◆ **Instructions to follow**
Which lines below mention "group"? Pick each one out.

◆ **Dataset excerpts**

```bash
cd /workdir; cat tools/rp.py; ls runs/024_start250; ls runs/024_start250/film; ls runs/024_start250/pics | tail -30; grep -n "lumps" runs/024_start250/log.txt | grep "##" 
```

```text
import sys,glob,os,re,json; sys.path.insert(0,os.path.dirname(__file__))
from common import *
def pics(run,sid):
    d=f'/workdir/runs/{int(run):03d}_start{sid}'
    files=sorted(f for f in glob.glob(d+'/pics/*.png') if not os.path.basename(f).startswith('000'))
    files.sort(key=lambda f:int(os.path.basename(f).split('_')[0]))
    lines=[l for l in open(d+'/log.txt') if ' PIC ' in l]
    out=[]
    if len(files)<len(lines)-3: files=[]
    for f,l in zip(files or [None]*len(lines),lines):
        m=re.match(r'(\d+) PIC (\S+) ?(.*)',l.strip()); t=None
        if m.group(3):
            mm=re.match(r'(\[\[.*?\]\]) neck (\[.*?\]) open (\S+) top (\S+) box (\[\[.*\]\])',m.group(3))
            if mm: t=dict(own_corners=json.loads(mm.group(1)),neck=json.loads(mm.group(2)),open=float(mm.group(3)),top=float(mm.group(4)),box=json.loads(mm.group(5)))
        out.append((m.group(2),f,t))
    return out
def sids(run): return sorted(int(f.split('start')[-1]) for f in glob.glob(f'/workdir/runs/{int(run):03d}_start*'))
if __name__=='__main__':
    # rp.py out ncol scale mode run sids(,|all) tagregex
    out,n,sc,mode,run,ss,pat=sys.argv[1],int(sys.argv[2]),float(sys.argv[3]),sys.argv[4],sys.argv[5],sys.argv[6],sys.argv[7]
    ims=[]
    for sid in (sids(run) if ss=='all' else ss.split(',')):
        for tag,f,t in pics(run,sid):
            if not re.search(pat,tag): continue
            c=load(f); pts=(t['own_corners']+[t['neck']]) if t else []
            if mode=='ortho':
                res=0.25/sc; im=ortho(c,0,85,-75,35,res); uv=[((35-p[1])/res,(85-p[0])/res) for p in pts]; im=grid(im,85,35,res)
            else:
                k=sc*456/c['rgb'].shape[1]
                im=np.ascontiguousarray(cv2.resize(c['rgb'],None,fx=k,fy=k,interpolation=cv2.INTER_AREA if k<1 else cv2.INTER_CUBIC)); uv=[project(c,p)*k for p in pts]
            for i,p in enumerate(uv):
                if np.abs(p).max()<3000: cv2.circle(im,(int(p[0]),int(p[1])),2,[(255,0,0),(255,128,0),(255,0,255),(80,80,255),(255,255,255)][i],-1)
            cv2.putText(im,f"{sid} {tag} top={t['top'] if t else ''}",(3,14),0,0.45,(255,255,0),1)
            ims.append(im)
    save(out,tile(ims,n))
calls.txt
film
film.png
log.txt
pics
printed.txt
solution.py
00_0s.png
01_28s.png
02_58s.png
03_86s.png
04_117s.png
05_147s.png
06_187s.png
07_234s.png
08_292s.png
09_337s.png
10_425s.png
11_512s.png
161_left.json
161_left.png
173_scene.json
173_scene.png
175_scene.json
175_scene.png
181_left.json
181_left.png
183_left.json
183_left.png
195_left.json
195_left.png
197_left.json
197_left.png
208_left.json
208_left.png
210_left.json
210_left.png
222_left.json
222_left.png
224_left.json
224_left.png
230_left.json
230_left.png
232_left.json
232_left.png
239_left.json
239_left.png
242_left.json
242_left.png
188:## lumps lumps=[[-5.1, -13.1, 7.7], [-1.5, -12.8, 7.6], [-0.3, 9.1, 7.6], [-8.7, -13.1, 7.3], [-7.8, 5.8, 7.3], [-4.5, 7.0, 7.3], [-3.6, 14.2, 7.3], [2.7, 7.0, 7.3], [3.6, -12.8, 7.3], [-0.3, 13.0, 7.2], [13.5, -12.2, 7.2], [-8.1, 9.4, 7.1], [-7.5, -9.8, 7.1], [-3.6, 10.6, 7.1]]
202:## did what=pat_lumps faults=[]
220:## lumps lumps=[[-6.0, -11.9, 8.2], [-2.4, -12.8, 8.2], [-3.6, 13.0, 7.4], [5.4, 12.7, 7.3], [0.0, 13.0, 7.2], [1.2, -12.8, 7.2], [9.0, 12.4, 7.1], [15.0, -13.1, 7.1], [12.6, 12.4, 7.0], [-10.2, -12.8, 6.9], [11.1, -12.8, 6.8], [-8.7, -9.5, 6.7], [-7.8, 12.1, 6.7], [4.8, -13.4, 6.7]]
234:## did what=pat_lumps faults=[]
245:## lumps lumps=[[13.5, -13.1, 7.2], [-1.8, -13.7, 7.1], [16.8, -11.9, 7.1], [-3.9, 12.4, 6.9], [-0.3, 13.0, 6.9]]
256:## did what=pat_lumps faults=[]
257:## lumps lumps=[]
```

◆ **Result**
        if m.group(3):
            mm=re.match(r'(\[\[.*?\]\]) neck (\[.*?\]) open (\S+) top (\S+) box (\[\[.*\]\])',m.group(3))
            if mm: t=dict(own_corners=json.loads(mm.group(1)),neck=json.loads(mm.group(2)),open=float(mm.group(3)),top=float(mm.group(4)),box=json.loads(mm.group(5)))
        out.append((m.group(2),f,t))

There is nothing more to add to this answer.